Однако освободительным результатом ее Триер все же награждает, как Грейс в «Догвиле». Но подкладывает новой героине возможность такого результата – выстрела в Селигмана, решившегося в финале покончить, подкравшись в постель Джо, со своей девственностью, – только потому, что она изменила своему рвению.

Эта внезапность – осечка оружия, когда Джо хотела отомстить своему мужу, секс с которым не получался, встретив его со своей и его любовницей на улице, должна была перекрыться другим «вдруг». Тогда она была избита любовниками и валялась на тротуаре под мокрым снегом, найденная Селигманом, бредущим из магазина с авоськой домой. Начало этой сцены Триер переносит в финал второго тома, чтобы, во-первых, отменить надежды невинной простодушной Джо на то, что секс, свободный от любви, избавит ее от боли, которая, если и понадобится – в главе, травестирующей различия между Западной и Восточной церквами (фундамент одной в изложении Селигмана основан на страдании, а другой на блаженстве), – то для достижения оргазма. А во-вторых, чтобы эксперимент над героями своего романа продолжить, изменив их роли: неопытного благодетеля и жертвы собственных мотиваций, пригретой чаем с молоком на кровати девственника. Но жертва – Триер продолжает вести с Брехтом диалог, хотя никто не был уведомлен режиссером об этом, – разбудила своим мемуаром Селигмана, любителя Эдгара По, Баха и православных икон. Возбудила той реальностью, которая побеждает любые рассуждения или акции не просвещенных в неплотских материях нимфоманки и просвещенного знатока литературы и музыки, инициированного чужим рассказом и своим воображением познать – овладеть Джо.

nymphomaniac-5
«Нимфоманка»

Его влечение к результату прервалось смертью. Жанровой – с помощью пистолета. Эпической, в брехтовском смысле, ибо такой финал никаким психологическим реализмом или доморощенным психоанализом не объяснить. Равно как и намеренную «сухость» режиссера, иллюстрирующего рассказ своей инфантильной, несмотря на сцены до и во время супружеской жизни, героини без прикрас и эмоций, отчего, собственно, и возникает комический эффект. Конфликт между видением рассказчицы и экранизацией Триером ее воспоминаний и грез Селигмана составляет обворожительное интеллектуальное свойство этого двухтомника, только отчасти превращенного в жанровое кино. А на самом деле – в эпическое.

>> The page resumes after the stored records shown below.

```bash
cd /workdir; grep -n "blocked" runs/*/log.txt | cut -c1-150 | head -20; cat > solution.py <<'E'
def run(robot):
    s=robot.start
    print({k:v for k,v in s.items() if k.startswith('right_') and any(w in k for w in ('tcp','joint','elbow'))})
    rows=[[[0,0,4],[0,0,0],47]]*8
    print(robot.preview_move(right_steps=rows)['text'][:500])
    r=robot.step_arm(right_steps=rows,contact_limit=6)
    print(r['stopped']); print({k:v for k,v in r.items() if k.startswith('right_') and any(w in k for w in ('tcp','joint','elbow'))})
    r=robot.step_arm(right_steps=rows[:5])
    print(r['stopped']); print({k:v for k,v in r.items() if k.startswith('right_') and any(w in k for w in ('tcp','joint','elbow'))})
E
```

Разрыв между чувственностью и трактовкой нимфомании, который запечатлел Триер, принадлежит его ощущению времени в том смысле, что Шарлотте Генсбур предстояло сыграть ипостаси двух сестер из «Меланхолии». Чувственная Джо (хрупкий образ Стейси Мартин подчеркивает эту чувственность) в первом томе озабочена только бесперебойной работой своей плоти. Тут комические эффекты неизбежны и отвечают за гротеск как за сверхточность: быть идиотом, а не играть идиота. Планета Меланхолия уже накрыла мир. Молодая Джо иллюзий, как Жюстина, не имеет. Или ими пренебрегает. Активистка за достижение оргазма Джо-Генсбур во второй серии – это в некотором смысле Клэр-Генсбур из «Меланхолии», озабоченная спасением не ребенка и близких, а того содержания жизни, без которого эта жизнь ничего не стоит.

Однако финал «Нимфоманки» опровергает две эти ипостаси, оставляя действию тот смысл, который, казалось, после «Меланхолии» обессмыслился, но вдруг вспыхнул как спонтанное возмездие за обманутое доверие к утихшему миру, утраченному времени.